Unseating of Eaton legitimate

By PETE PERRY,

I have just read your editorial praising your friend, former State Representative Bo Eaton and publishing all his criticisms of the current legislature. While I think there is plenty of disagreement on Rep. Eaton’s opinion about the legislative issues, this letter is to address the gross misrepresentation you make in the opening paragraphs about the 2015 election process that caused Rep. Eaton to no longer be a member of the Legislature.

You state – “It was a blatant power play by the Republicans” when the “Republican Legislature threw out nine affidavit ballots and seated Tullos anyway.” First, there was nothing blatant about the process that challenged the election results from Smith County; the process is outlined in Mississippi Statute and contests such as the Eaton/Tullos contest are brought every election in cities and counties across the state. It is not a ‘blatant power play’ when a candidate follows the law and files a contest regarding an election.

Secondly, the Republican Legislature did not “throw out nine affidavit ballots”; all total in this election there were originally 20 affidavit ballots rejected in Smith County by the Smith County election commission on Tuesday night at the close of the polls. (Affidavit ballots are ballots cast by individuals who appear to not be properly registered to vote in their precinct and in every election in every county there are dozens, hundreds, or as in a large county such as Hinds, literally thousands of affidavit ballots cast every election.) On election night, the Smith County Election Commission rejected these very same nine affidavit ballots in accordance with the statute and following the same process they had used for decades in reviewing and accepting affidavits in the county.

One week later, after the total results of the election were known to everyone – with the exception of four ballots cast subject to the Voter ID requirements – and those results were that Tullos had surprisingly beaten the powerful Eaton, the Smith County Election Commission met in secret and decided to change their opinion about rejecting these nine affidavit ballots. Unknown to anyone except the five commissioners and the circuit clerk, the commission changed their ruling about rejecting these particular ballots (not changing their decision on the other 11) and ruled the ballot envelopes should be opened and counted.
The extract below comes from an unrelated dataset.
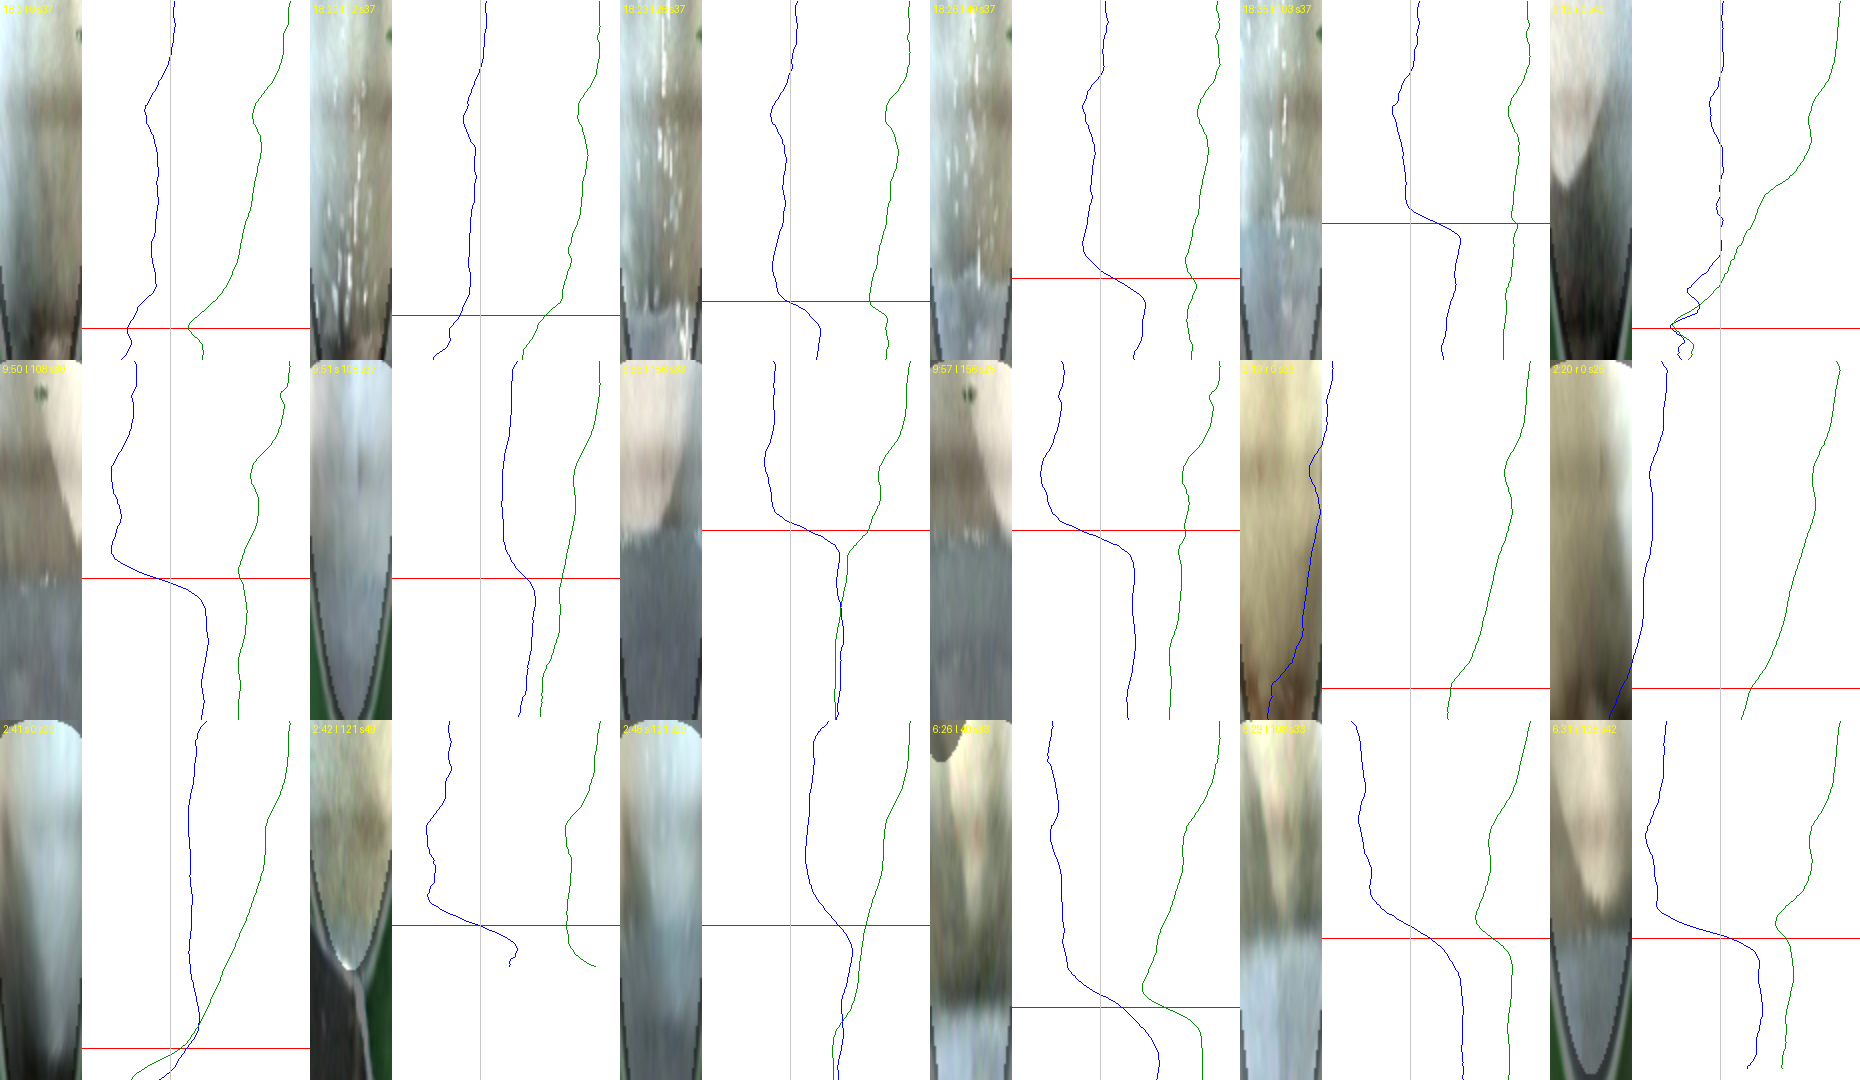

Further complicating the commission’s action, they proceeded to open the envelopes – claiming, though, that they did not count the votes as cast. Nobody was around to sell any Smith County oceanfront property during that meeting, so we can accept as fact that although they met in secret and opened the envelopes and removed the ballots – nobody looked to see what the results of this highly interesting very close election would be after these nine ballots were added to the totals.

The following day three of the four Voter ID voters had come to the clerk’s office and provided their identification, thereby making their votes valid to be opened and counted. The fourth individual had not come to the courthouse despite strong “encouragement” by some of the local officials. When the five o’clock deadline approached, the circuit clerk made the statement that the results would be a tied election since this fourth individual was not coming in to validate his ballot. Somehow, that statement ended up being absolutely accurate when the nine “uncounted” new affidavit ballots and the three Voter ID ballots were added to the results.

 

Frankly, what followed was exactly what Mississippi election law provides for – a contest of the election results due to the inappropriate counting of these nine affidavit ballots that were added to the results when their votes were needed to provide a winning margin to your idolized Rep. Eaton. The Mississippi House of Representatives chose to follow the law and reject those ballots because they did not meet the requirements of Mississippi election law to be accepted as an affidavit ballot. That was not a ‘blatant power play’ – it was a correct action to overcome the ‘blatant power play’ of some local officials who tried to steal the election in Smith County.

As to the federal court case and its possibility of changing the results of this election, it would have to overrule all affidavit balloting processes in Mississippi. Plus – and this should be of great interest, but of course is omitted from your smear of the Legislature – there was a 10th affidavit ballot that fit the exact same circumstances as the nine that were accepted and opened by the election  commission. During the Legislature’s hearing on this contest, the Eaton lawyers argued vehemently against the Legislature voting to accept and open this ballot envelope as the election commission had done for the nine similar situated affidavits. Why?  Well, probably because knowing who the voter was they had determined how he had cast his vote in this election, and if it had been counted, Eaton would have been one vote short.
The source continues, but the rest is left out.